When you wake up on the morning of July 1, your eye will open in new tax system, Goods and Services Tax (GST). For everyone, from the consumer to the business, the new structure of indirect tax has begun to work. President Pranab Mukherjee and Prime Minister Narendra Modi will inaugurate this from the Central Hall of Parliament today. This event of GST launch is also historic as it is for the first time since Independence that a joint session of the Parliament has been called for the declaration of any law. The Modi government started the tax reform fast and it started with indirect tax. The government also claims that the tax burden will be reduced even on the consumer. The businessman will get rid of tax junk.
Business: Business will be easier. The traders will get relief from filling complex and many types of tax returns. Economy: There will be negative impact on the economy of the shot term, although the economy will grow faster in the long term.
Consumer: At the beginning, prices are a bit difficult to grow, but once the GST comes into effect from the complete tahr prices will automatically decrease.
Inflation: Inflation in the short term may increase, but it will decrease in the long term.
Is this GST incomplete?
What is the Modi government that is going to implement GST, is it completely complete? The government is going to fulfill the plans? There are doubts on many points about this.
Alcohol and petrol out of bounds – One Nation, One Tax, One Market, will be made only when prices like Alcohol and Petrol-Diesel are uniform in the whole country. But they are out of GST.

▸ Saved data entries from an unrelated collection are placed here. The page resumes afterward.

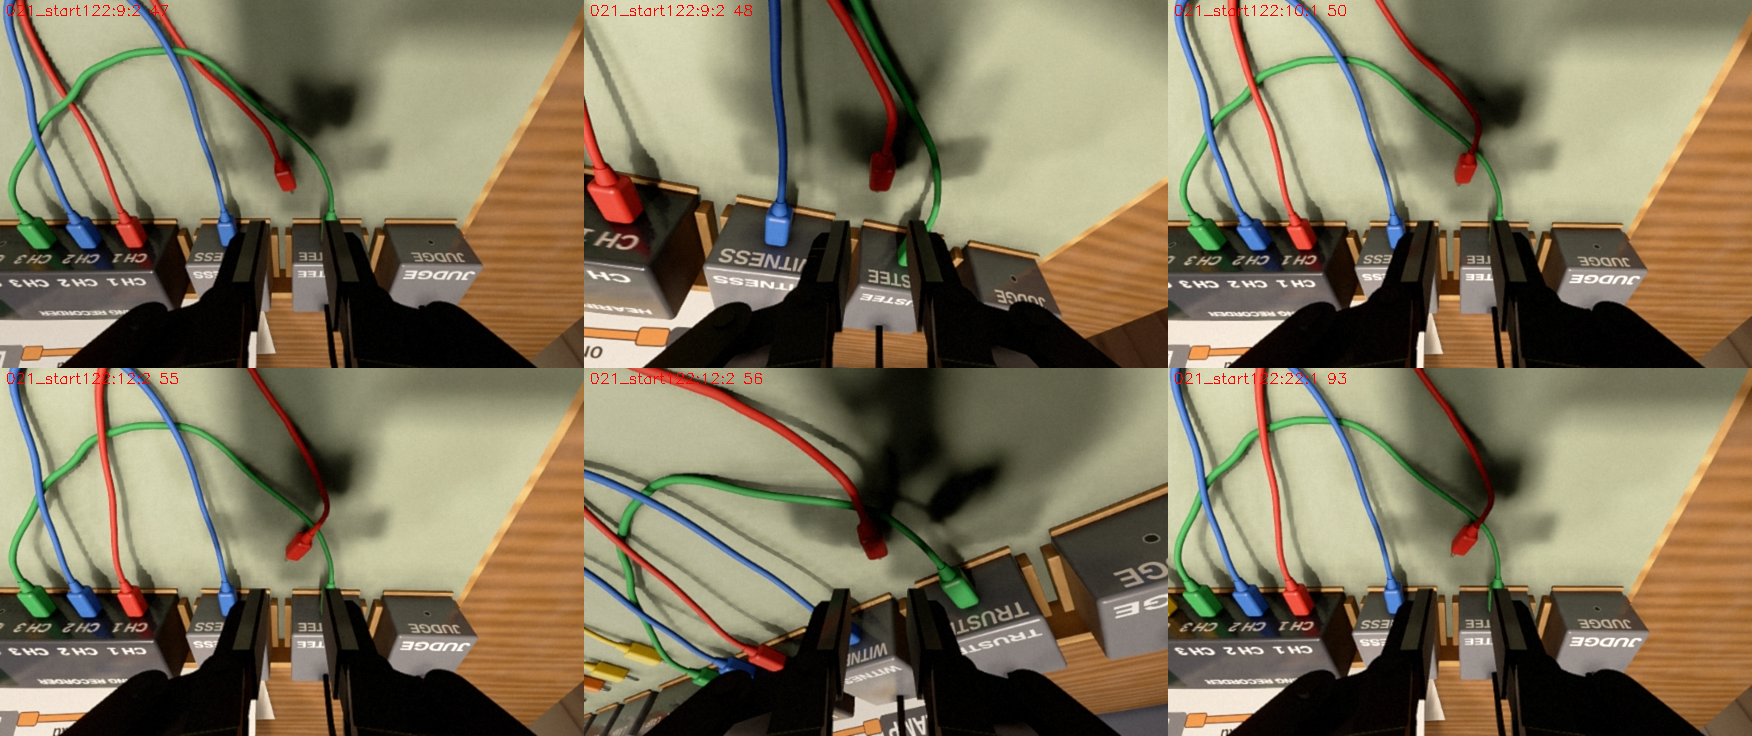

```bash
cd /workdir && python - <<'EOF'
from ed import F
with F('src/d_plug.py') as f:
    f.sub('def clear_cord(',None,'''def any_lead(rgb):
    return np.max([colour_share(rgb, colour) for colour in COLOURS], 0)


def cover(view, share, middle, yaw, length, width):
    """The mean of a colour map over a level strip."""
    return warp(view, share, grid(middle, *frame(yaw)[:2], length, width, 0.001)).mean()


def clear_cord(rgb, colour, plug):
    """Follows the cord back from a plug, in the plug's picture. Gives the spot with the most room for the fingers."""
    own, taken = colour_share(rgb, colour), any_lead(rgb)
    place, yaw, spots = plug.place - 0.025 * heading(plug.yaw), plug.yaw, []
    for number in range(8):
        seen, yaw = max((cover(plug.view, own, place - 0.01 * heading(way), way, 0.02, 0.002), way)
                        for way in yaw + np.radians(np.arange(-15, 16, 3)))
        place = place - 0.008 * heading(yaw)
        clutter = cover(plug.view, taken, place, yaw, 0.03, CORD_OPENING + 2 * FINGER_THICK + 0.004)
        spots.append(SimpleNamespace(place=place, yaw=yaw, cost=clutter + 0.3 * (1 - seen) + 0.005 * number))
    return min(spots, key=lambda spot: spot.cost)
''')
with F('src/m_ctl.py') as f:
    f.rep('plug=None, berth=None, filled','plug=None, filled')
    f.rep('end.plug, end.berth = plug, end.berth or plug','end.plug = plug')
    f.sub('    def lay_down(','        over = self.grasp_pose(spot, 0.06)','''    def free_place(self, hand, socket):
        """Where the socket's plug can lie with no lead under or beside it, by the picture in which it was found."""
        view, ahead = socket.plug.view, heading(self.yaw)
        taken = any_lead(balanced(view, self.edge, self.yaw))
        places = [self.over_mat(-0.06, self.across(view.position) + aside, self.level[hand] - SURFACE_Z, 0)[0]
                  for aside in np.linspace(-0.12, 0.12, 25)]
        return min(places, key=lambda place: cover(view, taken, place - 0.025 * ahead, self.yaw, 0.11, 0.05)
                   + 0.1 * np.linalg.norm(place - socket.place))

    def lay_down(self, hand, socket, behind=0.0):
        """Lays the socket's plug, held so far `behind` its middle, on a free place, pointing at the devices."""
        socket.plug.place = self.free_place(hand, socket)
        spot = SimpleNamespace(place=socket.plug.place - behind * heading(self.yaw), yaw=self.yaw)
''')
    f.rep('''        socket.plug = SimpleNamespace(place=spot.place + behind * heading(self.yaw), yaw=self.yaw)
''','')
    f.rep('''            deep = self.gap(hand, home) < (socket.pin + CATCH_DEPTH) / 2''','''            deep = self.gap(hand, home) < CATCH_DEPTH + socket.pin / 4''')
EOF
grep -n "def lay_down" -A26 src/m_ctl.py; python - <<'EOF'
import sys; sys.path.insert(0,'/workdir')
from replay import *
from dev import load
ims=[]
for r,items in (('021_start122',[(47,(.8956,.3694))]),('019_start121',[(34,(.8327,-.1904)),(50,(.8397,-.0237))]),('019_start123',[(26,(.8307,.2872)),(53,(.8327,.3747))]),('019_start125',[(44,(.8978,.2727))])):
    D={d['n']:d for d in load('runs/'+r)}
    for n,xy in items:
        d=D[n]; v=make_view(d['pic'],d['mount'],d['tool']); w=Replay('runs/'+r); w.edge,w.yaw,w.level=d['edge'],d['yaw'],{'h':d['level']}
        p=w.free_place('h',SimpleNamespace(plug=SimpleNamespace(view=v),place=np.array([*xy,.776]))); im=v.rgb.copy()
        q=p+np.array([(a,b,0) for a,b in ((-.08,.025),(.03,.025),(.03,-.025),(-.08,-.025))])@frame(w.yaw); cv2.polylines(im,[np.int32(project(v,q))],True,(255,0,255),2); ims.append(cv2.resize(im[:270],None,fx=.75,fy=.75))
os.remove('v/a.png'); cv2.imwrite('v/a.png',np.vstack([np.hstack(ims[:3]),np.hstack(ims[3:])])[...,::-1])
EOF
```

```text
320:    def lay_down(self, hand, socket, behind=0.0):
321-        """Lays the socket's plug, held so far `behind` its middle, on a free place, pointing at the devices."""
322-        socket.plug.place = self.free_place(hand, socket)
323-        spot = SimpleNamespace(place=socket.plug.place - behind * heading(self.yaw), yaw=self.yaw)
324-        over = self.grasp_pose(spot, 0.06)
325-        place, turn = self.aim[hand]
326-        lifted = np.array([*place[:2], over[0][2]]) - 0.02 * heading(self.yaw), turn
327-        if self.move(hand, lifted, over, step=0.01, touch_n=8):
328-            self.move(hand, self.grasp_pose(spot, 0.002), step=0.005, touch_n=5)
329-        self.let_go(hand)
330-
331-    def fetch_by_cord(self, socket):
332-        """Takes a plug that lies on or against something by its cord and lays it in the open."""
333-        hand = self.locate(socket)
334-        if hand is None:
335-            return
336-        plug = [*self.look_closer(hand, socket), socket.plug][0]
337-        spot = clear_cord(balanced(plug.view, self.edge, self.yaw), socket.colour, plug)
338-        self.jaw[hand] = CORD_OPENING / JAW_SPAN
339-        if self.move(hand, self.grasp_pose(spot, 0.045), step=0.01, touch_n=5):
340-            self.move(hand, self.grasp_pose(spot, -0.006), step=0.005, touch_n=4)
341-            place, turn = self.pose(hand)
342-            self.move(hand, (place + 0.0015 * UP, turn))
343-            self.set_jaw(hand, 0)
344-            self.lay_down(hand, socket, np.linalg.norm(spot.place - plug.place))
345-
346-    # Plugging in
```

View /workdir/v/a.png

3% GST on Gold- GST Council has also kept 3 percent GST on Gold. Gold is not a necessary thing to use. Gold has been used extensively in blackmoney consumption.
Journey of GST – The foundation of GST was laid 18 years ago by then Prime Minister Atal Bihari Vajpayee in 1999. Vajpayee’s Economic Advisory Board had advised to set up a new indirect tax structure. At that time, his Economic Advisory panel included three former RBI governor IG Patel, Bimal Jalan and C. Rangarajan. West Bengal’s Finance Minister Asim Das Gupta was given the responsibility to draft the GST. After the departure of the Vajpayee government in 2004, Manmohan Singh’s government was formed.
This process was further extended under the UPA-1 rule. In 2005, the Kelkar committee recommended the implementation of GST on the recommendations of the 12th Finance Commission. P. Chidambaram expressed his intention to implement GST while presenting his next budget. In February 2006, Chidambaram fixed the limit of April 1, 2010 to implement GST.In 2009, then Finance Minister Pranab Mukherjee informed the Asom Dasgupta Committee about the basic structure of the proposed GST. Pranab also mentioned his deadline in April 2010 itself. Now after passing the bill, Parliament has to approve Pranab Mukherjee as the President. The BJP is busy in trying to pass GST today, BJP also opposed the basic structure of GST introduced by Pranab Mukherjee.In 2011, the UPA government introduced the bill to amend the Constitution to introduce GST, but many opposition parties, including BJP, opposed it, after which it was sent to the Standing Committee, the committee’s chairman was Yashwant Sinha.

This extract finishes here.